Головы, ледяные от луны, на полотнах Сурбарана, желтые зарницы в сливочной желтизне Эль Греко, повествование отца Сигуэнсы, образы Гойи, абсида церкви в Эскориале, вся наша раскрашенная скульптура, гробница герцогского рода Осуна, смерть с гитарой из часовни Бенавенте в Медина-де-Риосеко – в культуре они знаменуют то же, что и паломничества к Сан-Андресу-де-Тейшидо, где рядом с живыми идут мертвые; погребальные плачи астуриек при зажженных фонарях в ночь поминовения, пенье и танец Сивиллы на папертях Майорки и Толедо, сумрачное «Воспомним» на мостовых Тортосы, неисчислимые обряды Страстной пятницы; все это, не говоря уже об изощренном празднестве боя быков, складывается в национальный апофеоз испанской смерти. В целом мире лишь Мексика может протянуть руку моей родине.

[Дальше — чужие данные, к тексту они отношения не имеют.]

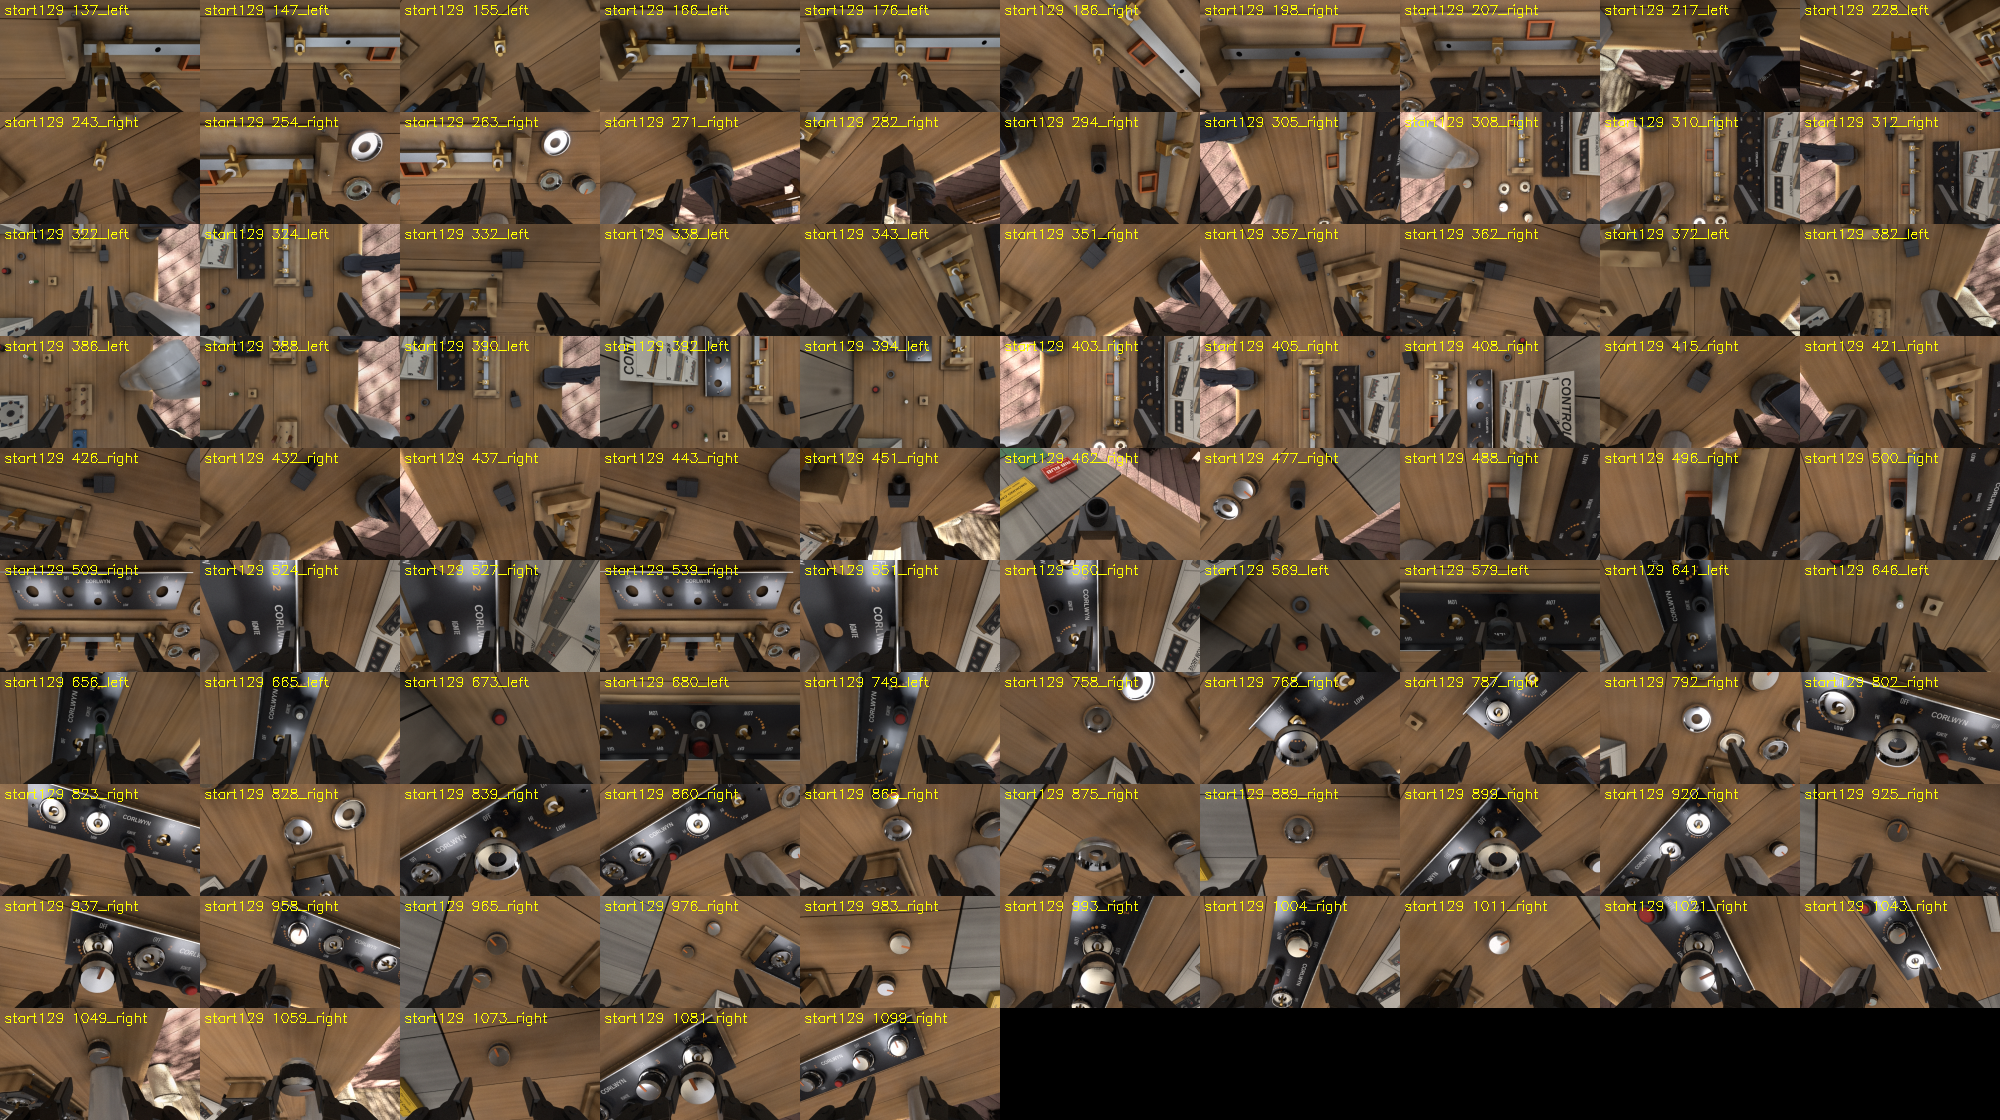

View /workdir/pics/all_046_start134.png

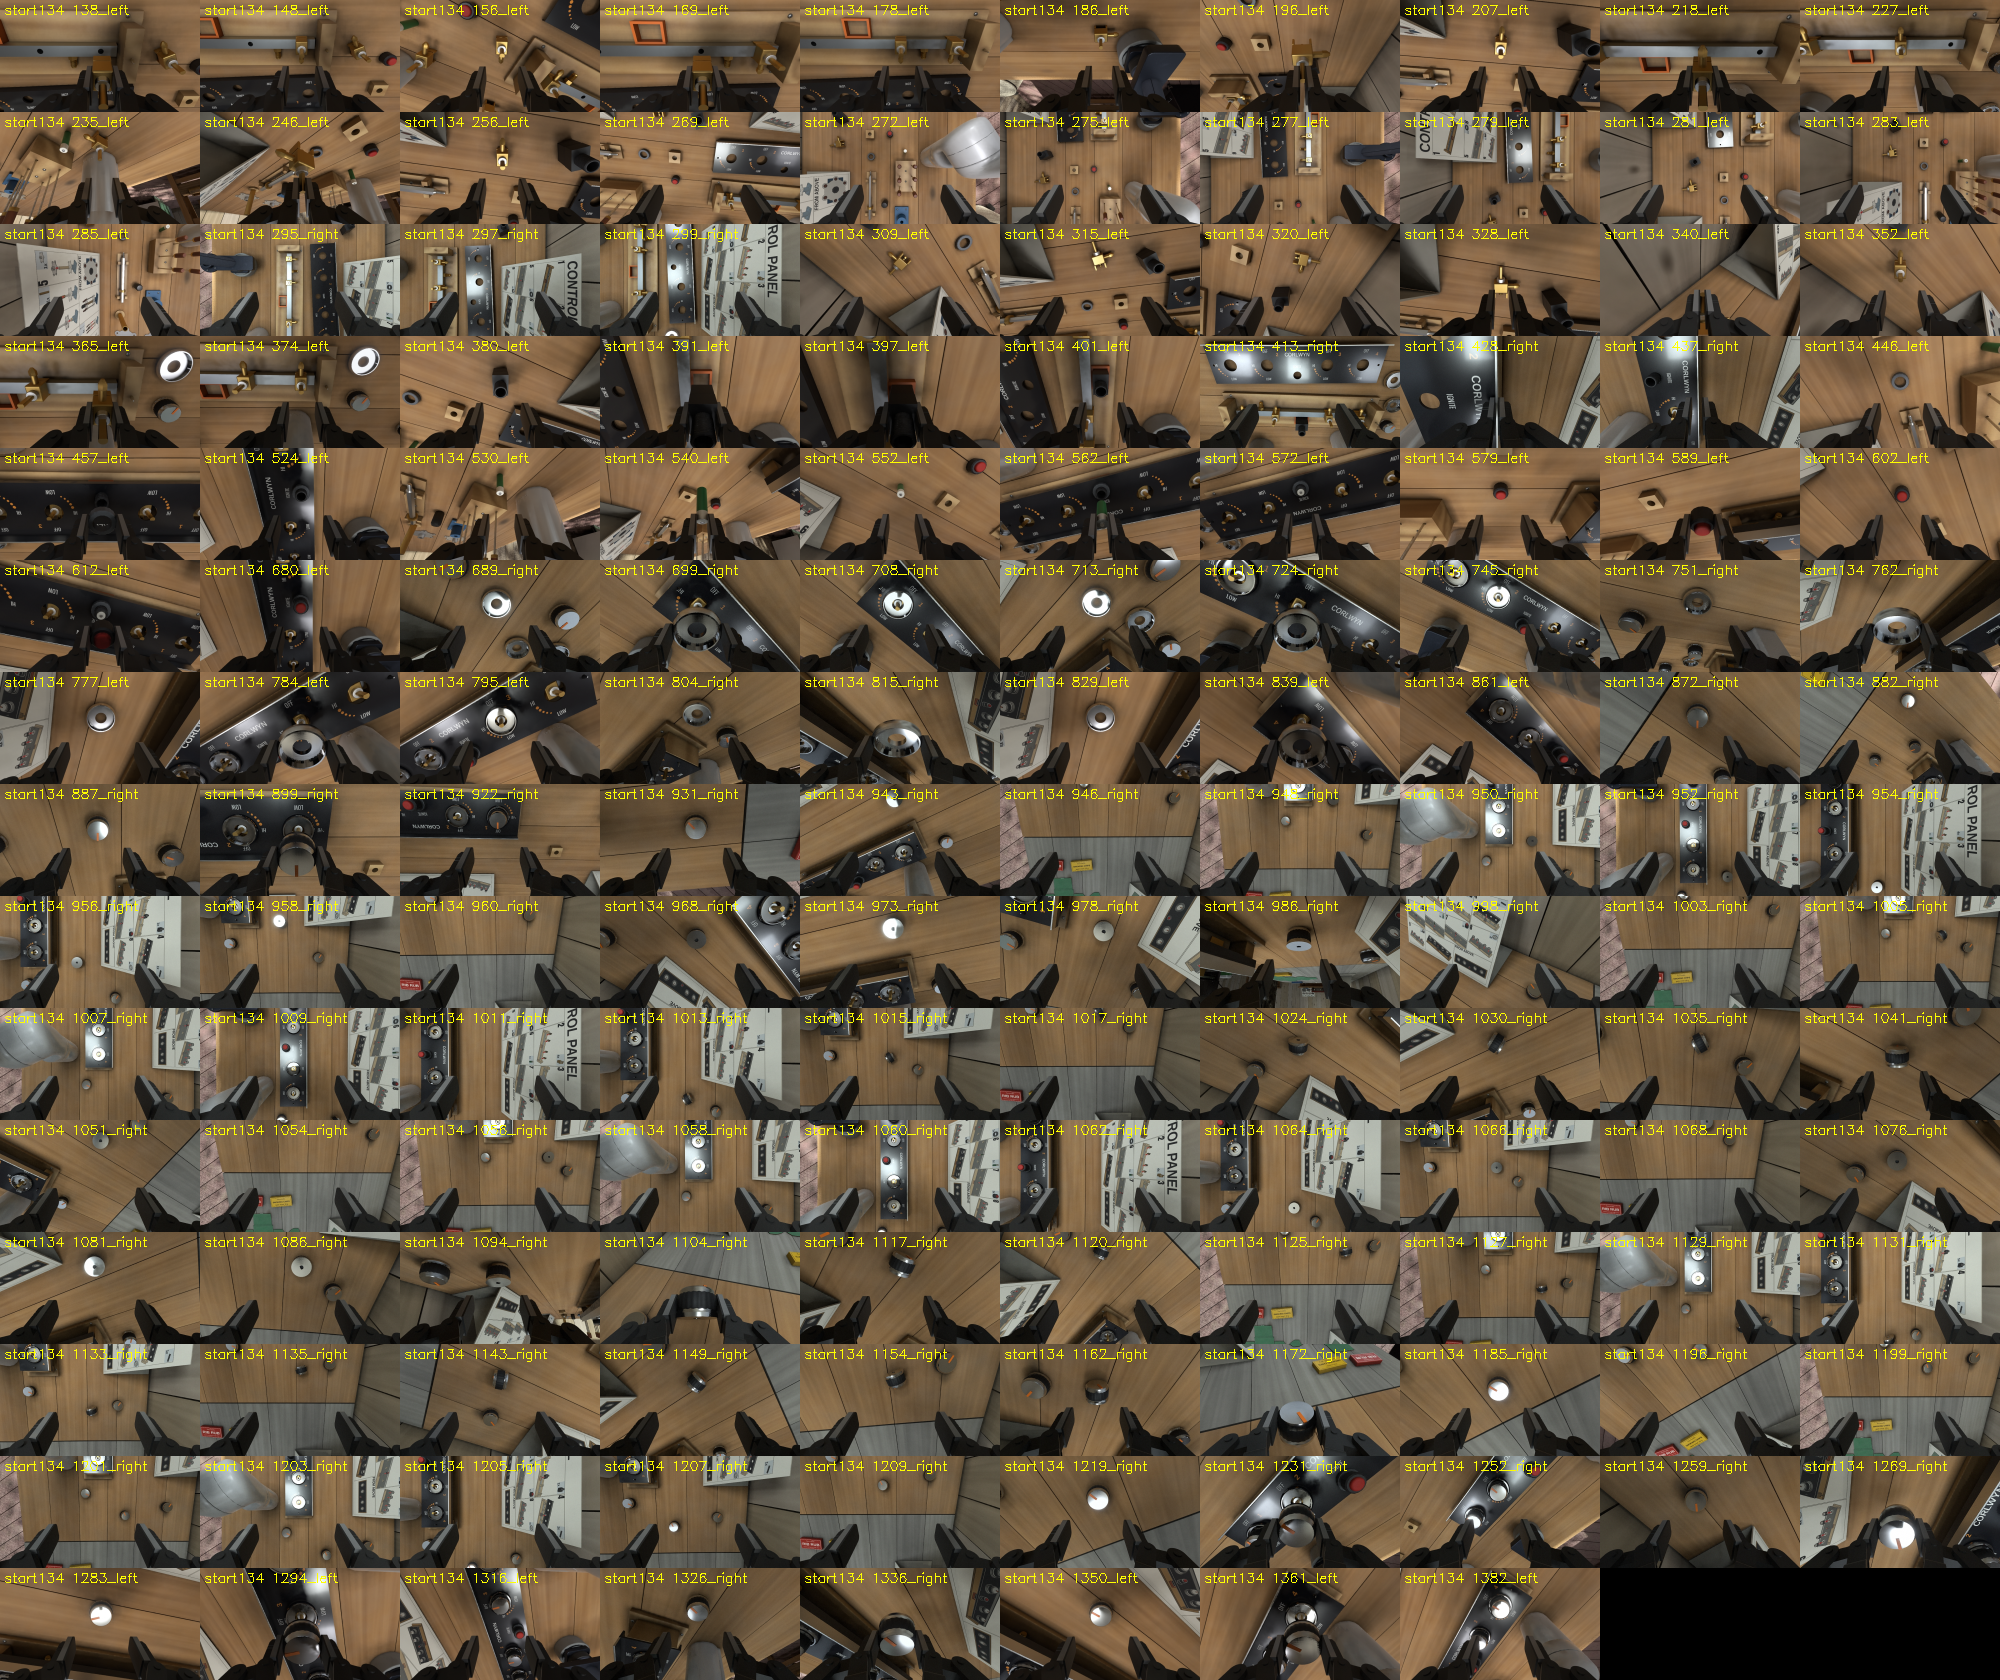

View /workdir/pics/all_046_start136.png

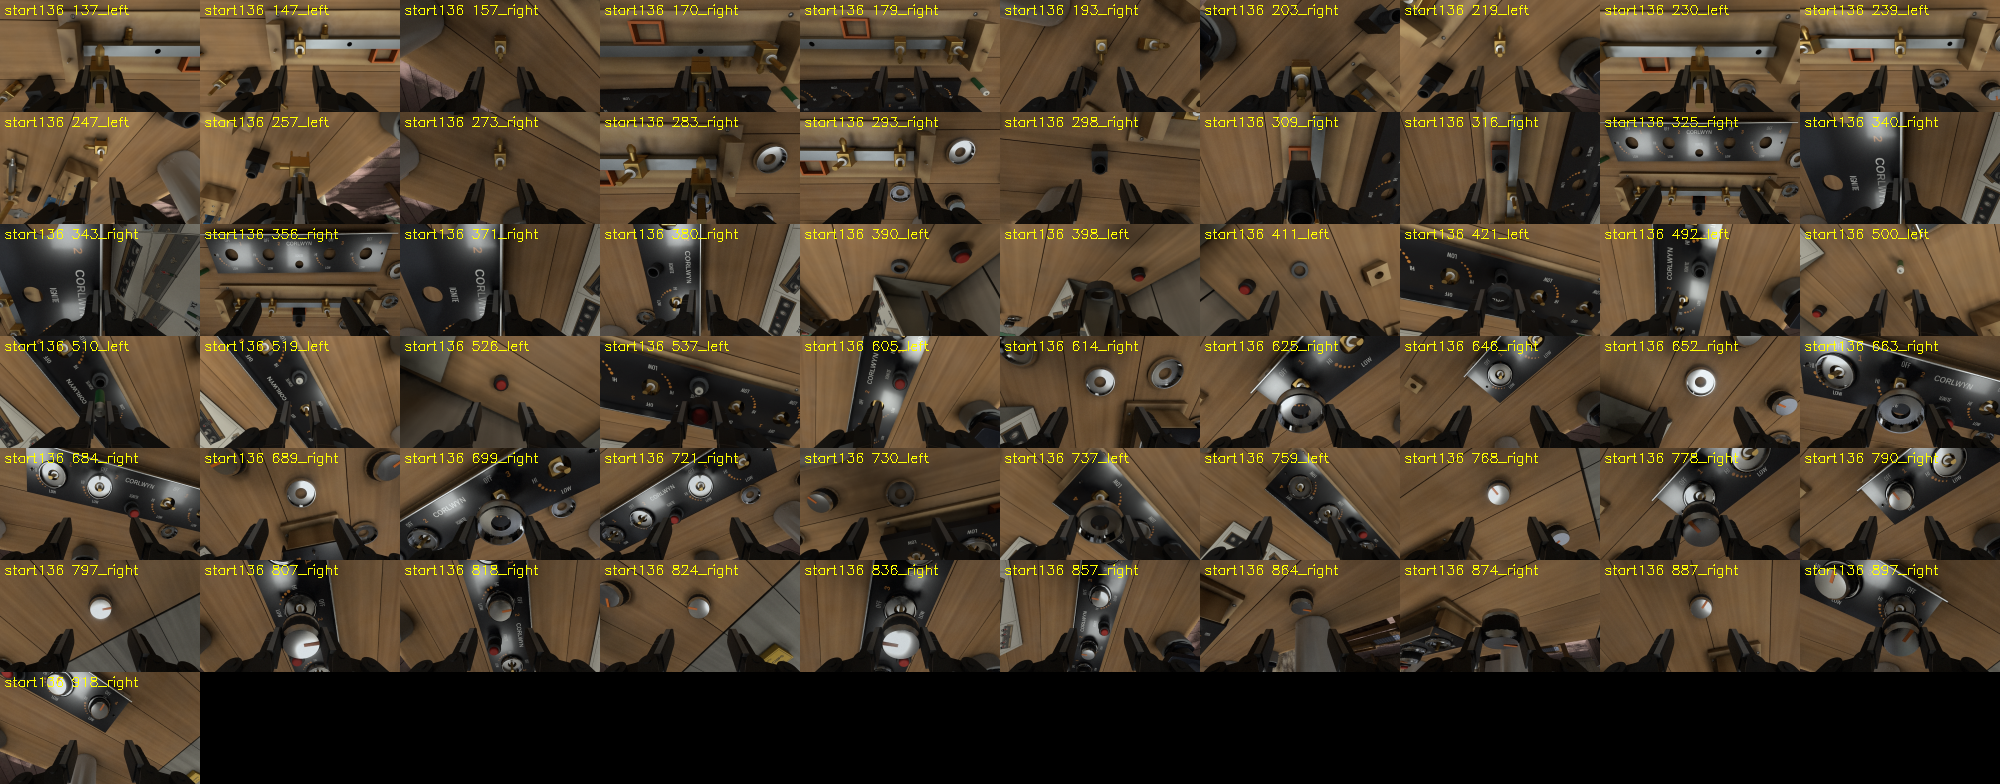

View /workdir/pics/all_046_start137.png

Завидев смерть, муза запирает дверь, воздвигает цоколь, водружает урну и, начертав восковой рукой эпитафию, тут же снова принимается теребить свои лавры в беззвучном промежутке двух ветров. В руинах одических арок она скрашивает траур аккуратными цветами с полотен чинквиченто и зовет верного петуха Лукреция, чтобы спугнул неуместных призраков.
Ангел, завидев смерть, медленно кружит в вышине и ткет из ледяных и лилейных слез элегию – вспомним, как трепетала она в руках у Китса, Вильясандино, Эрреры, Беккера, Хуана Рамона Хименеса. Но не дай бог ангелу увидеть на своем розовом колене хотя бы крохотного паучка!
Но дуэнде не появится, пока не почует смерть, пока не переступит ее порог, пока не уверится, что всколыхнет те наши струны, которым нет утешения и не будет.
Мыслью, звуком и пластикой дуэнде выверяет край бездны в честной схватке с художником. Ангел и муза убегают, прихватив и скрипку и метроном; дуэнде – ранит, и врачеванию этой вечно разверстой раны обязано все первозданное и непредсказуемое в творениях человека.